“You feel this,” I murmur, letting the words curl against the soft part of her ear. “Don’t lie to me, monster.”
She laughs, bright and terrible. “I feel…bored.”
It hits harder than a dragon’s tail to the fucking face.
The smile stays on my face because I made it to last through wars and funerals, but something ugly rakes along the inside of my ribs. I test the bond. Just a pulse. Just a little snap of heat. Nothing she can name. Andthere, the smallest falter in her breath. The tiniest catch like a wire drawn too tight.
“There you are,” I breathe, triumphant and mean.
She smooths it into a grin like it never happened. “You’re hallucinating, King Gaslight.”
I want to bite her hard enough the pain blinds her.
“Enough,” Creed says, and the corridor obeys, the braziers guttering to a sterner flame. He plants himself in the middle without quite getting between us, older-brother arrogance wrapped in a funeral coat. “You’re forcing something you’re not ready for.”
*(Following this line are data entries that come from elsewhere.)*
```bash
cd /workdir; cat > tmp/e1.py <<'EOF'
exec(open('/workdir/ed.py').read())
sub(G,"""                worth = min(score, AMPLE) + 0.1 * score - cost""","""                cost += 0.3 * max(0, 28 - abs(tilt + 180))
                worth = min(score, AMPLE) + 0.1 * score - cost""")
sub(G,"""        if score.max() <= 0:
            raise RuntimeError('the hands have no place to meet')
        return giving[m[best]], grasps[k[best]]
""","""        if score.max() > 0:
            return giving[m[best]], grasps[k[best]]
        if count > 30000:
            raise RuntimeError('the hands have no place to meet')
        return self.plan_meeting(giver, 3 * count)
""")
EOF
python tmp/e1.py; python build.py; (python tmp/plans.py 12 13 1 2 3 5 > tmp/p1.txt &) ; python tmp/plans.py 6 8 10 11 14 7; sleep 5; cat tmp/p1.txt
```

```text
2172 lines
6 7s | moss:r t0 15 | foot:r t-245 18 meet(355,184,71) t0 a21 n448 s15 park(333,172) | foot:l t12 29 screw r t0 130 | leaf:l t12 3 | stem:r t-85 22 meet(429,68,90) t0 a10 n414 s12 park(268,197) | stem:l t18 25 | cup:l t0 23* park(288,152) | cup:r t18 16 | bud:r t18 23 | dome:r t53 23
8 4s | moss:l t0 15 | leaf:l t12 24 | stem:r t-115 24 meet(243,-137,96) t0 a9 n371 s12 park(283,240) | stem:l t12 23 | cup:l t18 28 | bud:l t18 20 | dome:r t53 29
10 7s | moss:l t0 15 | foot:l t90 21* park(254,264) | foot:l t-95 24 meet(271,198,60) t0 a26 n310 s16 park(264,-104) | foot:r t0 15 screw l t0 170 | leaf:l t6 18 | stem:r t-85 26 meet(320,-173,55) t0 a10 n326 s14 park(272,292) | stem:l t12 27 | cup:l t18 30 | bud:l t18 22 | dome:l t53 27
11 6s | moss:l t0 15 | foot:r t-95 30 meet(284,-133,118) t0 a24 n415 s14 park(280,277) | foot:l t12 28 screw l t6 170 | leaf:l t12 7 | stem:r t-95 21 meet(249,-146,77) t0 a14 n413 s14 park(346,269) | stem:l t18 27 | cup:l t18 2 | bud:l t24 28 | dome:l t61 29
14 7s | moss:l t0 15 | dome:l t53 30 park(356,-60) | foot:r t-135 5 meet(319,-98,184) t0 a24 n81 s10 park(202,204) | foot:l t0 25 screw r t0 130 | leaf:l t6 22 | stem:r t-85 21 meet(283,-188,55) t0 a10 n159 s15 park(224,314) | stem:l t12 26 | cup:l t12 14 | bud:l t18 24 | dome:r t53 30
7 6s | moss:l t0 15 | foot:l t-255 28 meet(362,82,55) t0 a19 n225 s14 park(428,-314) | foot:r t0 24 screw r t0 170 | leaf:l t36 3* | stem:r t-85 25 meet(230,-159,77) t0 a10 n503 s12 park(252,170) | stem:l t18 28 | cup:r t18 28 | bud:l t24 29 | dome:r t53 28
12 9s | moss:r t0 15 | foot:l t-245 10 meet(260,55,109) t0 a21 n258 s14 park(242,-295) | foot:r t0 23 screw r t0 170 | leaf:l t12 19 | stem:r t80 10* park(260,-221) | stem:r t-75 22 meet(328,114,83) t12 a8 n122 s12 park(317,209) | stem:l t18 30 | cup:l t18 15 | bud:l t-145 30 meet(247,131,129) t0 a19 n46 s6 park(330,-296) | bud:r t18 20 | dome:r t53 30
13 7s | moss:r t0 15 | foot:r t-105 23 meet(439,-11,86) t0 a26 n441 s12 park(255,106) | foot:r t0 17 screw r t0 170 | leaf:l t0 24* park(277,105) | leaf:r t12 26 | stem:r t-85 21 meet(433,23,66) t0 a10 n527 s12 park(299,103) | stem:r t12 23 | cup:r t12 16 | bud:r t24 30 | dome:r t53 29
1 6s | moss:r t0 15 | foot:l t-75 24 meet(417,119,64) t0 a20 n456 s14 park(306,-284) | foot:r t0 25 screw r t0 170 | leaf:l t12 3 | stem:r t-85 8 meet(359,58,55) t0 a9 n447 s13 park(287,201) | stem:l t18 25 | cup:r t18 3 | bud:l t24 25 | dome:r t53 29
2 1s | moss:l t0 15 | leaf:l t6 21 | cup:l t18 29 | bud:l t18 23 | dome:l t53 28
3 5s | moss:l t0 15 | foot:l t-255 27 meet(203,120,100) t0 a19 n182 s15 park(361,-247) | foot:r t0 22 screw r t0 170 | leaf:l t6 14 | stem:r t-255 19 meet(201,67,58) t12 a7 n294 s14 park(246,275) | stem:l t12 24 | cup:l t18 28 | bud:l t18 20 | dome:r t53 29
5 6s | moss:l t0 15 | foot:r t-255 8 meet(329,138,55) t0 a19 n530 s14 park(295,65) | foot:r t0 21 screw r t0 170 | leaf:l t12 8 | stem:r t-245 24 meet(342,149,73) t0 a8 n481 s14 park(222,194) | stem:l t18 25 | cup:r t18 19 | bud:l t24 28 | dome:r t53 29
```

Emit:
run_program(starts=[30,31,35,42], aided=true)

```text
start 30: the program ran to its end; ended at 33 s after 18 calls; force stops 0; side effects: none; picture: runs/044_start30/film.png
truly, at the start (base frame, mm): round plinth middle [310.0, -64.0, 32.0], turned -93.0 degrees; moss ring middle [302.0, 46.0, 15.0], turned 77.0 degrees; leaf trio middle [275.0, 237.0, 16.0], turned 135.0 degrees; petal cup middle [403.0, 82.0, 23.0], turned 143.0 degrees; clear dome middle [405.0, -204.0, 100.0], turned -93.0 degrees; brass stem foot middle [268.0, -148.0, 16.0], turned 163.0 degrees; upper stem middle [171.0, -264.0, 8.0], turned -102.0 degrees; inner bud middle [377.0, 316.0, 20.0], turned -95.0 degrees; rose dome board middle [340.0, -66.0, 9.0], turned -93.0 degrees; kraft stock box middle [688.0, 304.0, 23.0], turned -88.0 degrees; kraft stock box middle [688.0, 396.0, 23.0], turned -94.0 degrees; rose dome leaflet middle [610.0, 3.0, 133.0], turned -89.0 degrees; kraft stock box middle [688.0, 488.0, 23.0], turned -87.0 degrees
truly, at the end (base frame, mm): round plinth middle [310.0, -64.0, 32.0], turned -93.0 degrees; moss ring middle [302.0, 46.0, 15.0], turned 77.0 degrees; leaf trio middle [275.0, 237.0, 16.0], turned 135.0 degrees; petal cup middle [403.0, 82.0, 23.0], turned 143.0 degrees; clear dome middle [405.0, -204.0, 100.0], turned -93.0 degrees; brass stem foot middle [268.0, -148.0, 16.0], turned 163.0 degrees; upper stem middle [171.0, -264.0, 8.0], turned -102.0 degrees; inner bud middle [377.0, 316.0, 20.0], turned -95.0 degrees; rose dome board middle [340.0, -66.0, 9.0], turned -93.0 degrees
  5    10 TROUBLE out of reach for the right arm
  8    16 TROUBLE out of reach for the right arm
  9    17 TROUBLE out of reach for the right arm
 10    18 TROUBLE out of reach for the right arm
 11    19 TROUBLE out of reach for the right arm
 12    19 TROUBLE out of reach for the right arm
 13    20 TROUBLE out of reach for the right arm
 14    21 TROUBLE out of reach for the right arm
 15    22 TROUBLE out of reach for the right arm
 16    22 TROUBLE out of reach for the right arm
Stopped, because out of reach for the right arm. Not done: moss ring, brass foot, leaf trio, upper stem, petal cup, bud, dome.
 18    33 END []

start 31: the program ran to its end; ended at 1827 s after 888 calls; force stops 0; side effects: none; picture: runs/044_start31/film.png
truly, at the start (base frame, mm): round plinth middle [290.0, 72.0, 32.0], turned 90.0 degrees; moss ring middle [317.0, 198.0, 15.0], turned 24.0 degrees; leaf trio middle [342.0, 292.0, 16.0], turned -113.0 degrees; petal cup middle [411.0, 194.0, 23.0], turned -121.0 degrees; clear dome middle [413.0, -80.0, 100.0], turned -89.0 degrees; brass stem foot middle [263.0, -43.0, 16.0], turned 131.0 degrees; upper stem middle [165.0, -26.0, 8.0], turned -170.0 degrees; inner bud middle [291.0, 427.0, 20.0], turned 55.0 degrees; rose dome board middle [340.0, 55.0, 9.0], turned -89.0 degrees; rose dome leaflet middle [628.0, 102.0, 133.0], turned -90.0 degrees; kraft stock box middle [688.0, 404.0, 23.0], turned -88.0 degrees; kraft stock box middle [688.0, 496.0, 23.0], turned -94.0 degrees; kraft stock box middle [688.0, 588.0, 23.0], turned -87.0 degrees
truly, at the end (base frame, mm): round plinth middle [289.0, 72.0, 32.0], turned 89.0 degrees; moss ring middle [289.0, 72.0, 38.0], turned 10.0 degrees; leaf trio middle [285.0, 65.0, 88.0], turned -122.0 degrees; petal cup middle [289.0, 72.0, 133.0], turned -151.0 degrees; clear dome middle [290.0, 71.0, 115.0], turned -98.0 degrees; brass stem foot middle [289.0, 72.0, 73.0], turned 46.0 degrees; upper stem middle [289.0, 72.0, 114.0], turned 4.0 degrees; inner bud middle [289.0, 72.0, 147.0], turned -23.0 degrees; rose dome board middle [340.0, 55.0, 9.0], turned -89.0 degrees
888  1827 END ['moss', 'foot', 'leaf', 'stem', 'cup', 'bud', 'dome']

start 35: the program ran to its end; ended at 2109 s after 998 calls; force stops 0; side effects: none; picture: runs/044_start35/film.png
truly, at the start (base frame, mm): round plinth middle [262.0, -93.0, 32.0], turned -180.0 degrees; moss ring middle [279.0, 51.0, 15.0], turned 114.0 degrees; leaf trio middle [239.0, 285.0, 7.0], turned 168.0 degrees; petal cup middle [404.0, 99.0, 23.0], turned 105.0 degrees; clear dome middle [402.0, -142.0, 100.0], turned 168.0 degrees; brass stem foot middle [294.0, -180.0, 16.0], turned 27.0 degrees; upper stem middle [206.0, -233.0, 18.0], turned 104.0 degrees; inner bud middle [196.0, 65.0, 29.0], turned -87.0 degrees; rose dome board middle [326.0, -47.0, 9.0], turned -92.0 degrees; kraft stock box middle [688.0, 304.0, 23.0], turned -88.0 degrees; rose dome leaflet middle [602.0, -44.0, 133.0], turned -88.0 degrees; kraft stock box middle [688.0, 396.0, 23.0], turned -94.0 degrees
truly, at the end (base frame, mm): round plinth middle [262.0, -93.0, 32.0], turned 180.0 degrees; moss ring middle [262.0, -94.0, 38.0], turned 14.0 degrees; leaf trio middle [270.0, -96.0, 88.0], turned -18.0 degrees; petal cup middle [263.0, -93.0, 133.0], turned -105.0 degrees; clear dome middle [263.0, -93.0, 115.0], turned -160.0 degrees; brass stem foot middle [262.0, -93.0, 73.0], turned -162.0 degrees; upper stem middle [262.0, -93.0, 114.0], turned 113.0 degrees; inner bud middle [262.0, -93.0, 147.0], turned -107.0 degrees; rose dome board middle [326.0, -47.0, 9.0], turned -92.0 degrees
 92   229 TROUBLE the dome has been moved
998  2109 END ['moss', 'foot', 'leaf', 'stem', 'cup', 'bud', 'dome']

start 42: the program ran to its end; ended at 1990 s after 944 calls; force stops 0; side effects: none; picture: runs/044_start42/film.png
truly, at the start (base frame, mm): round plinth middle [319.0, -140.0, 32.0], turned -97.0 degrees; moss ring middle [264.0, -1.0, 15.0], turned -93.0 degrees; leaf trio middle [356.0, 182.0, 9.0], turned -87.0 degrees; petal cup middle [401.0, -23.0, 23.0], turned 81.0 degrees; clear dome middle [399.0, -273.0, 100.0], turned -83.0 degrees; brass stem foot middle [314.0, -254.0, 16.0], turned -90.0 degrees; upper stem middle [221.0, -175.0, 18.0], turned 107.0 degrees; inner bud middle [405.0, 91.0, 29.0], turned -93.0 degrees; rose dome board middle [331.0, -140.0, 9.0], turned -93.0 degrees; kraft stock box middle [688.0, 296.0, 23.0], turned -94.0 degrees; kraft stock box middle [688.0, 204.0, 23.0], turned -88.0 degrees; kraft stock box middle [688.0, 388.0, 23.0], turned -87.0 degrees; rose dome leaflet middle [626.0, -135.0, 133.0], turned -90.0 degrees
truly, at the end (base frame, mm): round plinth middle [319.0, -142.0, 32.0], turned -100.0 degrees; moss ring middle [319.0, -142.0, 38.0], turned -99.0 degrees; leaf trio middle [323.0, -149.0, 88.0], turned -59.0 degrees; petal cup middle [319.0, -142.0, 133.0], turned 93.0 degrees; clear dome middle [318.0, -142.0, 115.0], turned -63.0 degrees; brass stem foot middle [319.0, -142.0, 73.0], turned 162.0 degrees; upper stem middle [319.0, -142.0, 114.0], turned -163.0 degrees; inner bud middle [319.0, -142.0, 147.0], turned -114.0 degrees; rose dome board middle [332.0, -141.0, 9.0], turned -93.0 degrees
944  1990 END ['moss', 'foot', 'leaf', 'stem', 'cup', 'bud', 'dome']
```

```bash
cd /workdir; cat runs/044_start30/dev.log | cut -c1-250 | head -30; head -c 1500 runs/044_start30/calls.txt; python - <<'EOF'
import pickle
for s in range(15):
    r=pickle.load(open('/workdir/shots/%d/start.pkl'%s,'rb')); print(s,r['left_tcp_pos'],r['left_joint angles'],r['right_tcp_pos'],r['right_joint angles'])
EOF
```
“Don’t make me kill you, brother.”
“Legend, take a fucking beat before you create a shitstorm that can’t be undone. Trust me on this.”
“She is mine.”
“So you keep saying.”
My eyes slide to his, holding.
Big brother grits his teeth. “Fine. But do not start a war in my hall because you can’t manage your teeth.”
“My teeth are perfectly managed,” I say, and then I look back at her mouth and decide that statement is a fucking tragedy.
She’s close enough to kiss. Close enough to kill. Close enough that if I breathe deeper, we’ll share a heartbeat. It’s a miracle I’m even pretending to be civilized. “You smell like detergent,” I tell her, because it offends me on a cellular level. “Fix it.”
“Aw,” she says. “Does it mask your cologne? Smoldering ego? Notes of petrol and delusion?”
“Gasoline,” I correct softly. “And hunger.”
The bond drags a claw down my spine. I swear I feel her flinch though she attempts to mask it. She’s stone. She’s smoke. She’s the first thing I’ve wanted to worship and ruin in equal measure. The calm that used to live in my hands is a ghost.
“Run, then,” I murmur, stepping back half a breath because I’m either going to kiss her or break the wall with her spine. “I’ll give you a head start.”
“I don’t run,” she says.
I grin. “I know.”
Creed tips his chin at her. “Dorm. Now. And if you see a blade on your way, don’t pick it up.”
“Terrible advice,” she says, brushing past him like a storm in a stolen jacket.
I let her shoulder hit mine as she goes. Let the bond yank. Let the heat rip. Let the hunger kick my ribs open from the inside. I don’t follow, because I want her to feel the space I leave behind like a hand at her throat. She doesn’t look back, of course, but rounds the arch and vanishes from sight.
I stand there, smile still cutting my face, and hate how empty the corridor gets without her.
Creed watches with an expression I can’t quite place, but when he speaks, it’s not full of anger like a moment ago. It’s lower, laced with something that sounds a lot like concern. “You keep pushing like that and she’ll tear the campus apart just to spite you. That is drama we do not fucking need right now.”
“I know,” I say softly, thinking of blood on black stone, of a smear at the corner of her mouth that wasn’t mine. “I’m just teaching her to enjoy it.”
He shakes his head as if at a loss. “Dawn. Don’t be late.”
He turns away, coat whispering secrets to the floor.